I was walking the campus of the University of Buffalo in the same daze with the same, intense angst. It was literally as if 31 years had not passed. The pain felt as intense as it did that day when I wandered aimlessly in 1992 with no purpose and no hope.
I wanted a beer. No, I NEEDED a beer.
But I couldn’t do that. I knew God had been nudging me to quit drinking for some time. I saw the AFib warning as just one in an increasing escalation of messages that I had to stop turning to alcohol instead of Him.
And that is exactly what I did. I gave the pain of those memories to God in that moment, and I received His peace.

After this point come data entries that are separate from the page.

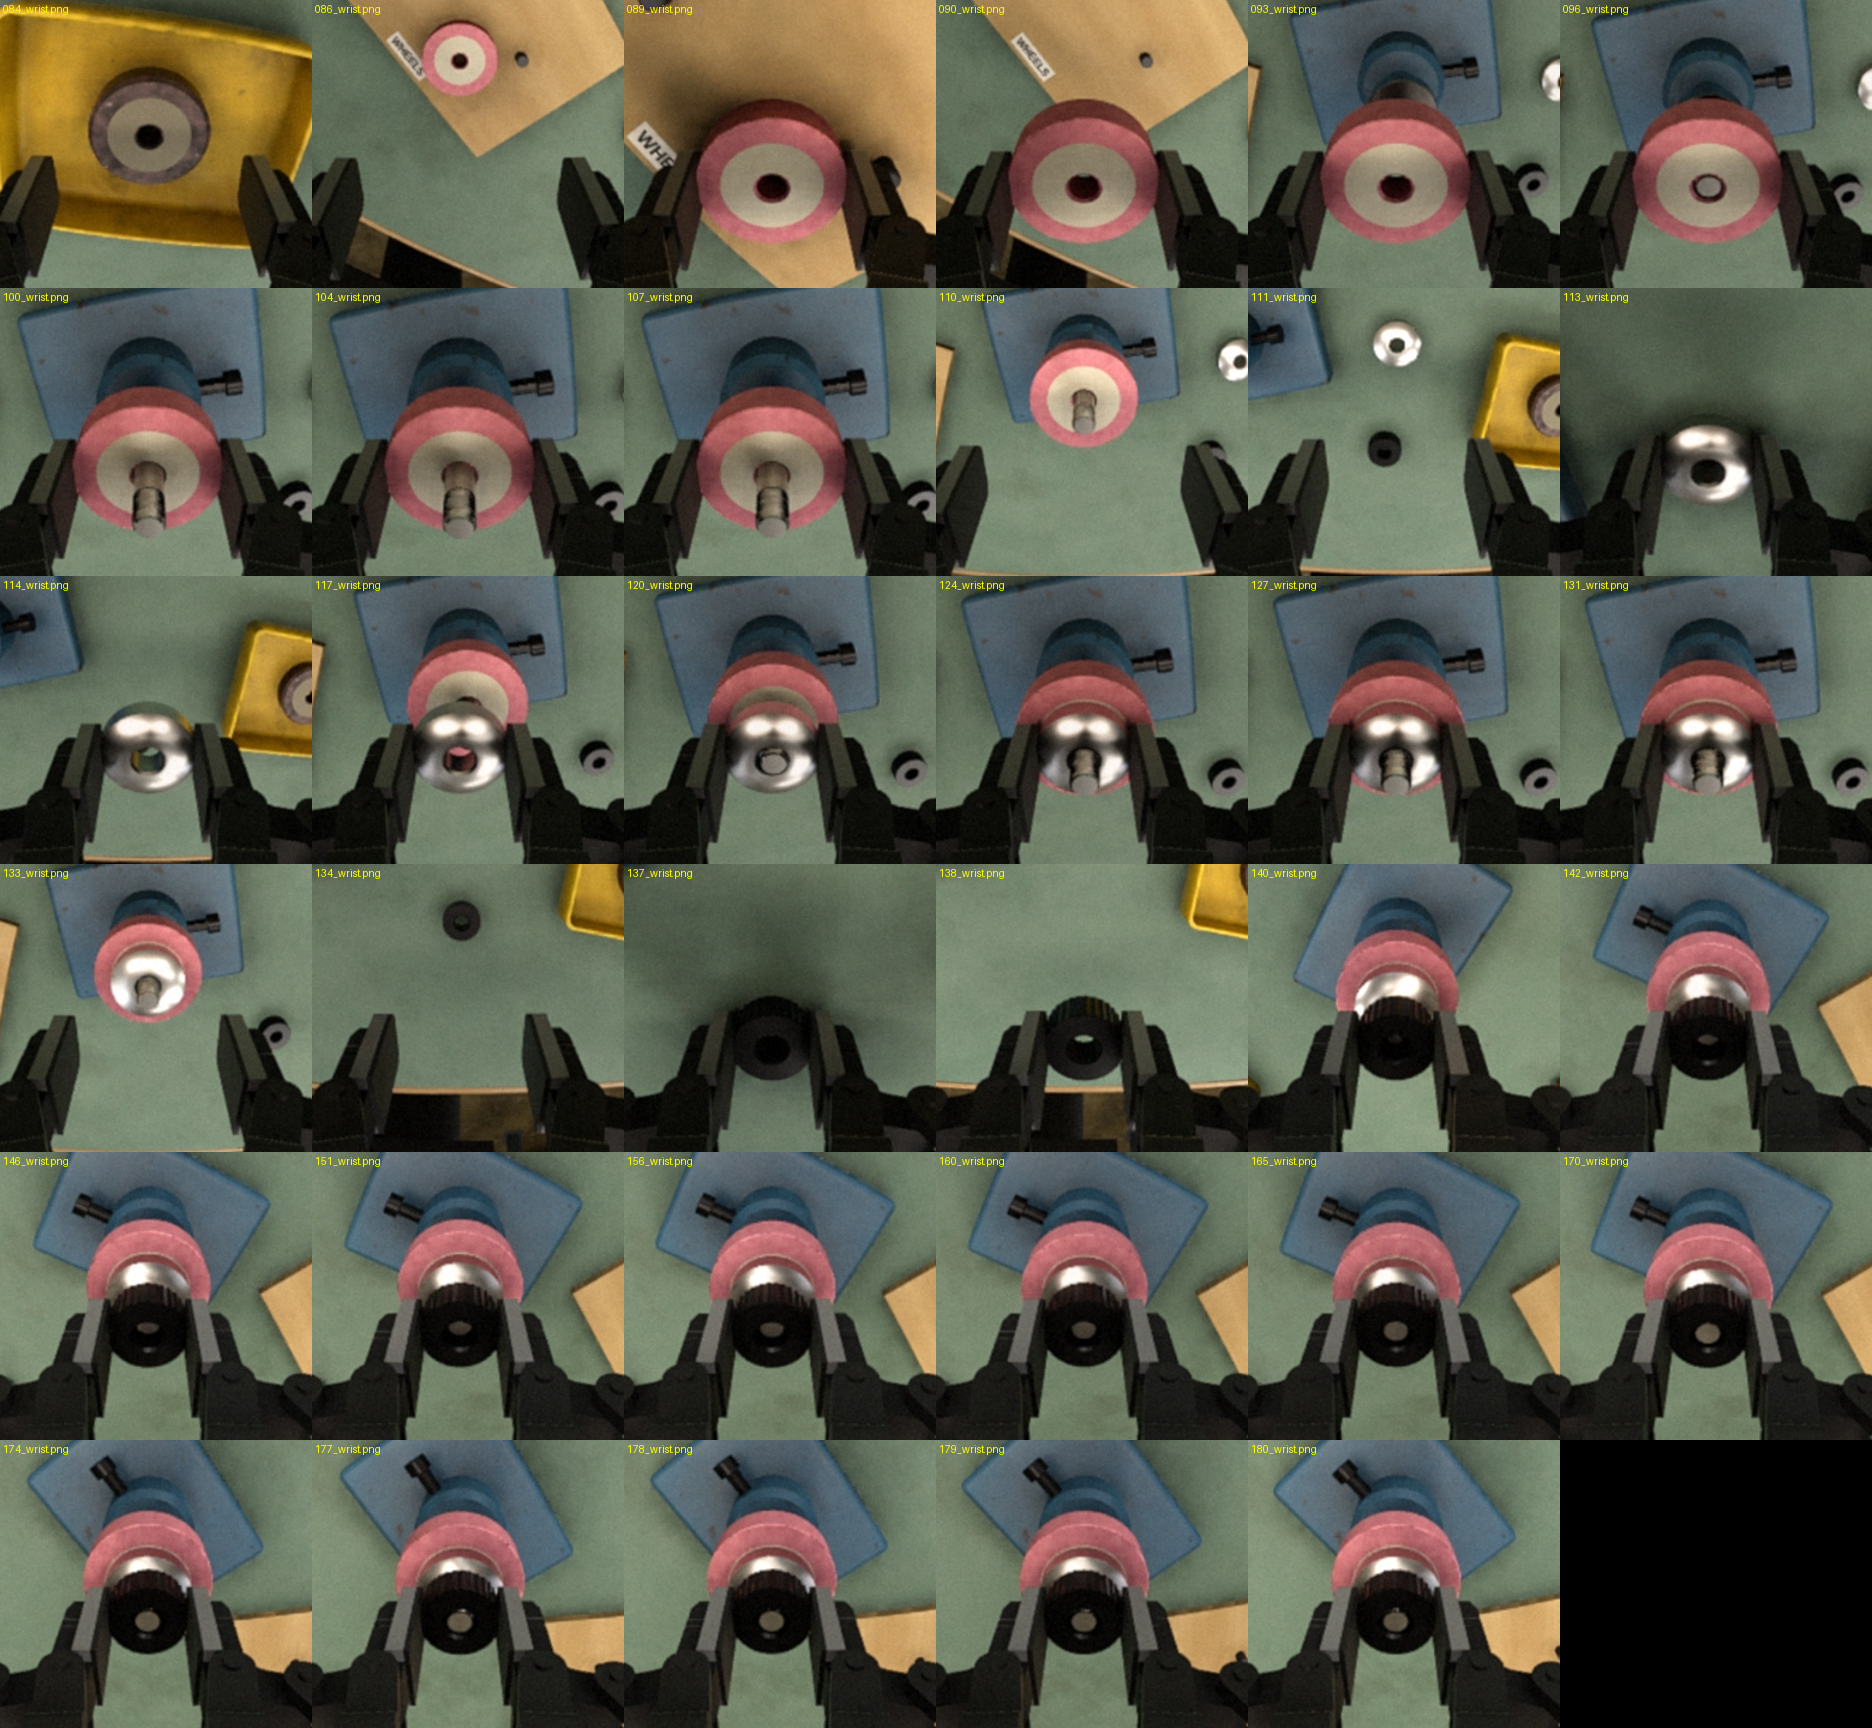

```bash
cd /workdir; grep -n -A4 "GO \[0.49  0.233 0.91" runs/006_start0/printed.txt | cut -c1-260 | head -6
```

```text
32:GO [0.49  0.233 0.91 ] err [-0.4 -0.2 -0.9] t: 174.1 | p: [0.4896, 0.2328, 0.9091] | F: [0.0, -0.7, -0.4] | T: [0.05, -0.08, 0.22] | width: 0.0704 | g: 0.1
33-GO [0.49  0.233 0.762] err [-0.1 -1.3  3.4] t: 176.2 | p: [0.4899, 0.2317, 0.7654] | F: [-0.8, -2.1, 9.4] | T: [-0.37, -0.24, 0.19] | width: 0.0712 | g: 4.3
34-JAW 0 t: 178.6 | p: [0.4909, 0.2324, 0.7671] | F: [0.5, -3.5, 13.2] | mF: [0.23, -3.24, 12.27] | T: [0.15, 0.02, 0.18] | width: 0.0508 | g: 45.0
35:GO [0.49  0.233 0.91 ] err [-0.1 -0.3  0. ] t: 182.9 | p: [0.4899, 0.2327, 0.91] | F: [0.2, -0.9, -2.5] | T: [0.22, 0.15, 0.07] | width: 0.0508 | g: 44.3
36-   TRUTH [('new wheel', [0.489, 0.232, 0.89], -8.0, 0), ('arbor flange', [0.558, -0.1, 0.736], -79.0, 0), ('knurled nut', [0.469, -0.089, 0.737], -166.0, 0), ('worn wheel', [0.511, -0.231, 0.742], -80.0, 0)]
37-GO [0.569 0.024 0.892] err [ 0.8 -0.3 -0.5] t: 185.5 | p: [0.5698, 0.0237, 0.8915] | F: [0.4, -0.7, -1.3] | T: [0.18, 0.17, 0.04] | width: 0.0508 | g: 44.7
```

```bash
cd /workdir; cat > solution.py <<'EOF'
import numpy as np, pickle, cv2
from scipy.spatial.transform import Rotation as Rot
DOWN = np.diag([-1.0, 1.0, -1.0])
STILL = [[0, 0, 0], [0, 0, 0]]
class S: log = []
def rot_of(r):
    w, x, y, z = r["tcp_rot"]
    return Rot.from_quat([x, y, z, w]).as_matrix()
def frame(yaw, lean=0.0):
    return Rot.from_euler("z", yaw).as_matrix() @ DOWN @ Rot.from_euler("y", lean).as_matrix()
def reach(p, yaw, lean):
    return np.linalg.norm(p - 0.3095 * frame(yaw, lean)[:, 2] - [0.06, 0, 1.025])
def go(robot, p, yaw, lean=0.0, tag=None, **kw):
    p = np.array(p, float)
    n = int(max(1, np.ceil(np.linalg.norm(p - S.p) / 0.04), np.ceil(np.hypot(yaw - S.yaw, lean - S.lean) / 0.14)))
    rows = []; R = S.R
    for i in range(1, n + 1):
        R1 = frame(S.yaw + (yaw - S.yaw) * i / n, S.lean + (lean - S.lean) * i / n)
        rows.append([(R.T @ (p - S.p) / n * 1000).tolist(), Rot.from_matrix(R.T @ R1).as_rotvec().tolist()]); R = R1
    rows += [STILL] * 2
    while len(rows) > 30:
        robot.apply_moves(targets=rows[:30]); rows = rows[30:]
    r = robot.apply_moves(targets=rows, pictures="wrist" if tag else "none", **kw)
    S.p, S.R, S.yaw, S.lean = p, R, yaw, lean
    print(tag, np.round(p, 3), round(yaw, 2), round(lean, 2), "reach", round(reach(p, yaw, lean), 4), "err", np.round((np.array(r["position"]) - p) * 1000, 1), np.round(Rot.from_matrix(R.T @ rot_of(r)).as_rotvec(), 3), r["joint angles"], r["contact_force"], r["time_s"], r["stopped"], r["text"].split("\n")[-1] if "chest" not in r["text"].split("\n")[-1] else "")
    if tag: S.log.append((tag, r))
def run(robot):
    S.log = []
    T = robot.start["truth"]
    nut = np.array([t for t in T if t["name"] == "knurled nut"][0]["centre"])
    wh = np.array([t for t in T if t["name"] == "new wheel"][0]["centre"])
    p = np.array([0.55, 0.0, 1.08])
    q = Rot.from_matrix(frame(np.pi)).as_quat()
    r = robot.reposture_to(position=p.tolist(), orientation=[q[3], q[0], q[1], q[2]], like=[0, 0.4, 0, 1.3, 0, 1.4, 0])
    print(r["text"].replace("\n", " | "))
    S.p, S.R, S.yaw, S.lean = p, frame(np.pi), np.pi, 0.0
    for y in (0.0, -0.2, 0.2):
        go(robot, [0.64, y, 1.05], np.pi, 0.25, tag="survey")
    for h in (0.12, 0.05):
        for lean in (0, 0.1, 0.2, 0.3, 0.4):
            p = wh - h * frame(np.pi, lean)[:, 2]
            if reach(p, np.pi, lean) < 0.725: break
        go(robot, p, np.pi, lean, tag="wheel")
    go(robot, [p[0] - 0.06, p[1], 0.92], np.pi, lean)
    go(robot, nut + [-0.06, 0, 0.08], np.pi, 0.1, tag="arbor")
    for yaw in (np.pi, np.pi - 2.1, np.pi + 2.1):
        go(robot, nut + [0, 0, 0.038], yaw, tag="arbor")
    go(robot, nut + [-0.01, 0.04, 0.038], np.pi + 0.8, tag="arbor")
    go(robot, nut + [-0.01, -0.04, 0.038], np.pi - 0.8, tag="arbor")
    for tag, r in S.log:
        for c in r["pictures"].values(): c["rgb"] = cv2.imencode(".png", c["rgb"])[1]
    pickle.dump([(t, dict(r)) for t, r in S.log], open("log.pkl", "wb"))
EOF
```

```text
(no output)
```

I can’t express how I felt, just to say that was another experience that showed me the trueness of God’s love. I had been able to deflect the pain of thoughts of her during the first three months of sobriety by relying on my inner strength. But here God put me in a situation where I HAD to face it directly, and I HAD to make a choice. I chose Him.
As to the pain of when thoughts of her emerge, that also has subsided. Thoughts still occur, and I’m not sure why. Maybe back then I had programmed myself to think of her often, all those days and, even worse, the lonely nights when all I wanted was her back. Maybe you never stop thinking about your first love. Regardless of the reason, I am glad that we both found love and happy lives again, that we are brother and sister in Christ, and that I am free from the chains of alcohol to deal with the pain, because I have given the pain to God.
That is the most powerful reason why I continue my sobriety trek, not just because of the physical or mental benefits, but because I was given the choice to repent, and I did. Repent is the correct word, as it is a sin for a believer to turn from God, which is what I was doing with my alcohol habit. We as Christ-followers are not called to be so part time; we are to live our life for Christ. Jesus is not just our Savior; Jesus is Lord of our lives.
Turning the pain over to God strengthened an already solid marriage. Vicki, my wife of 15 years, helped me in my faith journey. Without her, I may not had arrived at the point where I could give make that choice. Therefore, without her, I might have taken that drink to dull the pain in Buffalo. I believe there are very powerful reasons why our lives touched as well, and this is one of them.
Finally
If you’re struggling with alcohol, perhaps you realize you’re using it to medicate as I did or maybe it’s stronger, a physical addiction, and you want to seek help but don’t know how, the most important step is the first one, making a move. It can be any move: reaching out to a friend, a pastor, your spouse, and so on. You are not alone. Even in the darkest of lows, God walks with us. All we have to do is turn to Him.